Il résulte de tout ce qui précède que Mme A… n’est pas fondée à demander l’annulation de la décision attaquée.
Sur les frais du litige :
Les dispositions de l’article L. 761-1 du code de justice administrative font obstacle à ce que soit mise à la charge du centre intercommunal d’action sociale Sud Vendée Littoral, qui n’est pas la partie perdante dans la présente instance, la somme demandée par Mme A… au titre des frais exposés par elle et non compris dans les dépens. Il n’y a pas lieu, dans les circonstances de l’espèce, de faire droit aux conclusions présentées par le centre intercommunal d’action sociale Sud Vendée Littoral sur le fondement de ces dispositions.
D É C I D E :
Article 1er : La requête de Mme A… est rejetée.

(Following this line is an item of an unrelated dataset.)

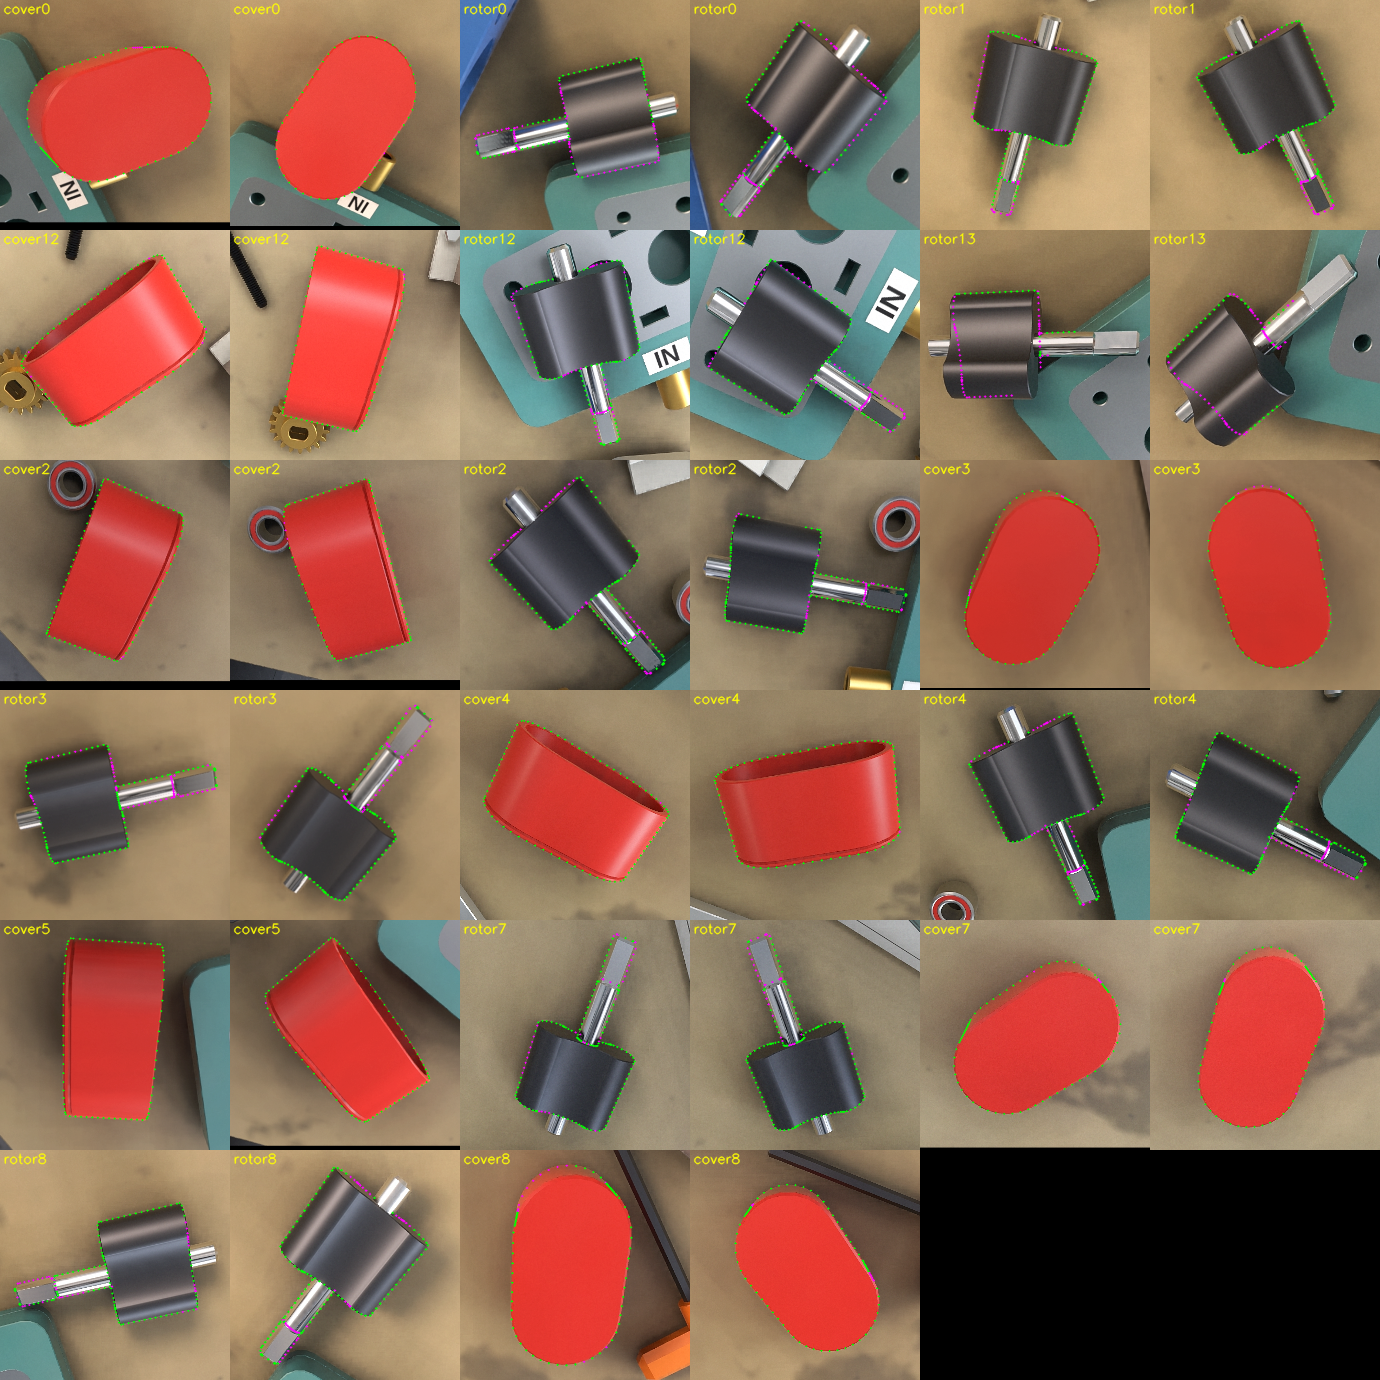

Article 2 : Les conclusions présentées par le centre intercommunal d’action sociale Sud Vendée Littoral au titre de l’article L. 761-1 du code de justice administrative sont rejetées.
Article 3 : Le présent jugement sera notifié à Mme B… A… et au centre intercommunal d’action sociale Sud Vendée Littoral.
Délibéré après l’audience du 14 novembre 2025, à laquelle siégeaient :
Mme Poupineau, présidente,
Mme Paquelet-Duverger, première conseillère,
M. Alloun, conseiller.
Rendu public par mise à disposition au greffe le 5 décembre 2025.
Le rapporteur,
Z. ALLOUN
La présidente,
V. POUPINEAU
La greffière,
A.-L. LE GOUALLEC
La République mande et ordonne au préfet de la Vendée en ce qui le concerne ou à tous commissaires de justice à ce requis en ce qui concerne les voies de droit commun contre les parties privées, de pourvoir à l’exécution de la présente décision.